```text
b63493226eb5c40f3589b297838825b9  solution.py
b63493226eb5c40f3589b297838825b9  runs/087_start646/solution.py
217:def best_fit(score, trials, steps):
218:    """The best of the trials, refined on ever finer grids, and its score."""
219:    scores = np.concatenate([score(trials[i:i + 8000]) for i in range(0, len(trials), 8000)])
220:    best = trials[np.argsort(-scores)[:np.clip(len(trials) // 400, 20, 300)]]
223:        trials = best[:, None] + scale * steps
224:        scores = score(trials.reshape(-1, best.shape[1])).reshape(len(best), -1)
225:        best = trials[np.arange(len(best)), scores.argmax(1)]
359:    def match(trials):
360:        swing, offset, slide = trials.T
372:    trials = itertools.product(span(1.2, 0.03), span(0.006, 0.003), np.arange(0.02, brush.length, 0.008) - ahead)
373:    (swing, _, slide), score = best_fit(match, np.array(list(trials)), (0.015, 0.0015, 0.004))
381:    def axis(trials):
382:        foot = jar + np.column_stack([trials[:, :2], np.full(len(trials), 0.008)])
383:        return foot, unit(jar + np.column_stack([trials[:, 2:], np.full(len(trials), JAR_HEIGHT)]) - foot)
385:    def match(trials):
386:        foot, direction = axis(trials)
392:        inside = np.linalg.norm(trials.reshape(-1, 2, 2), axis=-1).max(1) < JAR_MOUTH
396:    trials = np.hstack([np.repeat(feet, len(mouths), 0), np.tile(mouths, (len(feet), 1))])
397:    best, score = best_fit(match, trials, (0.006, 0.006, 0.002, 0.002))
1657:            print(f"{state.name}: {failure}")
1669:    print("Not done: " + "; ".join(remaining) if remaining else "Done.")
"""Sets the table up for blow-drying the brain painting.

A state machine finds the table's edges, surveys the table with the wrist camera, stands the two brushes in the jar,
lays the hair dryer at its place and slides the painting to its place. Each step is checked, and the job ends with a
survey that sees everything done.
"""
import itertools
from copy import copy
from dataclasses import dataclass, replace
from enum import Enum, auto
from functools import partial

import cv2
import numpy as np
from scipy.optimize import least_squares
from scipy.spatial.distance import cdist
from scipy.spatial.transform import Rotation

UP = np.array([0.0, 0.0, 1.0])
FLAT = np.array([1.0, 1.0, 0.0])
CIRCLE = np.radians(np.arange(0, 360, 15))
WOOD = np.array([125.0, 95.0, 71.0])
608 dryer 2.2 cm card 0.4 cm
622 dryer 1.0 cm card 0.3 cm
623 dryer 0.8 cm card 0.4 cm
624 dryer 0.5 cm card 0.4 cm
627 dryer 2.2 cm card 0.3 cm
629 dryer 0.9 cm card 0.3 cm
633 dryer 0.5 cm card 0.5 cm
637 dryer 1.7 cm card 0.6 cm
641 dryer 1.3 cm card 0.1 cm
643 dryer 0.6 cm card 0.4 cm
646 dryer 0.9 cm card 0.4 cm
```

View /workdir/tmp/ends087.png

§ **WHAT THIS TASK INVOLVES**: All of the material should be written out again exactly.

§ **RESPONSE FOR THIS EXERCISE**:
```text
b63493226eb5c40f3589b297838825b9  solution.py
b63493226eb5c40f3589b297838825b9  runs/087_start646/solution.py
217:def best_fit(score, trials, steps):
218:    """The best of the trials, refined on ever finer grids, and its score."""
219:    scores = np.concatenate([score(trials[i:i + 8000]) for i in range(0, len(trials), 8000)])
220:    best = trials[np.argsort(-scores)[:np.clip(len(trials) // 400, 20, 300)]]
223:        trials = best[:, None] + scale * steps
224:        scores = score(trials.reshape(-1, best.shape[1])).reshape(len(best), -1)
225:        best = trials[np.arange(len(best)), scores.argmax(1)]
359:    def match(trials):
360:        swing, offset, slide = trials.T
372:    trials = itertools.product(span(1.2, 0.03), span(0.006, 0.003), np.arange(0.02, brush.length, 0.008) - ahead)
373:    (swing, _, slide), score = best_fit(match, np.array(list(trials)), (0.015, 0.0015, 0.004))
381:    def axis(trials):
382:        foot = jar + np.column_stack([trials[:, :2], np.full(len(trials), 0.008)])
383:        return foot, unit(jar + np.column_stack([trials[:, 2:], np.full(len(trials), JAR_HEIGHT)]) - foot)
385:    def match(trials):
386:        foot, direction = axis(trials)
392:        inside = np.linalg.norm(trials.reshape(-1, 2, 2), axis=-1).max(1) < JAR_MOUTH
396:    trials = np.hstack([np.repeat(feet, len(mouths), 0), np.tile(mouths, (len(feet), 1))])
397:    best, score = best_fit(match, trials, (0.006, 0.006, 0.002, 0.002))
1657:            print(f"{state.name}: {failure}")
1669:    print("Not done: " + "; ".join(remaining) if remaining else "Done.")
"""Sets the table up for blow-drying the brain painting.

A state machine finds the table's edges, surveys the table with the wrist camera, stands the two brushes in the jar,
lays the hair dryer at its place and slides the painting to its place. Each step is checked, and the job ends with a
survey that sees everything done.
"""
import itertools
from copy import copy
from dataclasses import dataclass, replace
from enum import Enum, auto
from functools import partial

import cv2
import numpy as np
from scipy.optimize import least_squares
from scipy.spatial.distance import cdist
from scipy.spatial.transform import Rotation

UP = np.array([0.0, 0.0, 1.0])
FLAT = np.array([1.0, 1.0, 0.0])
CIRCLE = np.radians(np.arange(0, 360, 15))
WOOD = np.array([125.0, 95.0, 71.0])
608 dryer 2.2 cm card 0.4 cm
622 dryer 1.0 cm card 0.3 cm
623 dryer 0.8 cm card 0.4 cm
624 dryer 0.5 cm card 0.4 cm
627 dryer 2.2 cm card 0.3 cm
629 dryer 0.9 cm card 0.3 cm
633 dryer 0.5 cm card 0.5 cm
637 dryer 1.7 cm card 0.6 cm
641 dryer 1.3 cm card 0.1 cm
643 dryer 0.6 cm card 0.4 cm
646 dryer 0.9 cm card 0.4 cm
```

View /workdir/tmp/ends087.png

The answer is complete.